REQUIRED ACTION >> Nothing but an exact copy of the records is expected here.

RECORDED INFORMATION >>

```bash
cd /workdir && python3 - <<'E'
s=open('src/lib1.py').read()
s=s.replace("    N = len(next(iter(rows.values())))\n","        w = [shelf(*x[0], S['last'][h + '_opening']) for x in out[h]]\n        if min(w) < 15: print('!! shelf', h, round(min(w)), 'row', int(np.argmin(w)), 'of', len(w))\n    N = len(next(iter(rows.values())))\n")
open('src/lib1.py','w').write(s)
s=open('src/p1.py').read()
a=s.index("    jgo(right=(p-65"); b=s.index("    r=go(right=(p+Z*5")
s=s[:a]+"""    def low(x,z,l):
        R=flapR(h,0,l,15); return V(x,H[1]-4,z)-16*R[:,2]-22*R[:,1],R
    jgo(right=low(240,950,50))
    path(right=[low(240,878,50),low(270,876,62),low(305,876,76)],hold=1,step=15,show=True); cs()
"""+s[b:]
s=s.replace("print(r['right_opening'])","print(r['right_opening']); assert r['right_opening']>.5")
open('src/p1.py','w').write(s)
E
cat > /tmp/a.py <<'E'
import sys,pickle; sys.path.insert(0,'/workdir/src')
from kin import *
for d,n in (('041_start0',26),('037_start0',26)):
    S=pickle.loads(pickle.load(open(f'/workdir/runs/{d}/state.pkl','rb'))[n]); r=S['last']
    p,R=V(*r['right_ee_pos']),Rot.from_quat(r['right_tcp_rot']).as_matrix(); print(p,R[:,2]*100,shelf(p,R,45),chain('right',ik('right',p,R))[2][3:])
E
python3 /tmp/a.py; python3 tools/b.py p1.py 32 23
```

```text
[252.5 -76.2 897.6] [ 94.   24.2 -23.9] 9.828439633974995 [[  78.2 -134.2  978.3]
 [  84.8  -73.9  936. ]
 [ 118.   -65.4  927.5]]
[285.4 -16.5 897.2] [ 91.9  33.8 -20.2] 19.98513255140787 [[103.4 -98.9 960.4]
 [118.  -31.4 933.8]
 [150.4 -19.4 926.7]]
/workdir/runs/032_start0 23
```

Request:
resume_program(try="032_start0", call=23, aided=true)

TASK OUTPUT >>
```bash
cd /workdir && python3 - <<'E'
s=open('src/lib1.py').read()
s=s.replace("    N = len(next(iter(rows.values())))\n","        w = [shelf(*x[0], S['last'][h + '_opening']) for x in out[h]]\n        if min(w) < 15: print('!! shelf', h, round(min(w)), 'row', int(np.argmin(w)), 'of', len(w))\n    N = len(next(iter(rows.values())))\n")
open('src/lib1.py','w').write(s)
s=open('src/p1.py').read()
a=s.index("    jgo(right=(p-65"); b=s.index("    r=go(right=(p+Z*5")
s=s[:a]+"""    def low(x,z,l):
        R=flapR(h,0,l,15); return V(x,H[1]-4,z)-16*R[:,2]-22*R[:,1],R
    jgo(right=low(240,950,50))
    path(right=[low(240,878,50),low(270,876,62),low(305,876,76)],hold=1,step=15,show=True); cs()
"""+s[b:]
s=s.replace("print(r['right_opening'])","print(r['right_opening']); assert r['right_opening']>.5")
open('src/p1.py','w').write(s)
E
cat > /tmp/a.py <<'E'
import sys,pickle; sys.path.insert(0,'/workdir/src')
from kin import *
for d,n in (('041_start0',26),('037_start0',26)):
    S=pickle.loads(pickle.load(open(f'/workdir/runs/{d}/state.pkl','rb'))[n]); r=S['last']
    p,R=V(*r['right_ee_pos']),Rot.from_quat(r['right_tcp_rot']).as_matrix(); print(p,R[:,2]*100,shelf(p,R,45),chain('right',ik('right',p,R))[2][3:])
E
python3 /tmp/a.py; python3 tools/b.py p1.py 32 23
```

```text
[252.5 -76.2 897.6] [ 94.   24.2 -23.9] 9.828439633974995 [[  78.2 -134.2  978.3]
 [  84.8  -73.9  936. ]
 [ 118.   -65.4  927.5]]
[285.4 -16.5 897.2] [ 91.9  33.8 -20.2] 19.98513255140787 [[103.4 -98.9 960.4]
 [118.  -31.4 933.8]
 [150.4 -19.4 926.7]]
/workdir/runs/032_start0 23
```

Request:
resume_program(try="032_start0", call=23, aided=true)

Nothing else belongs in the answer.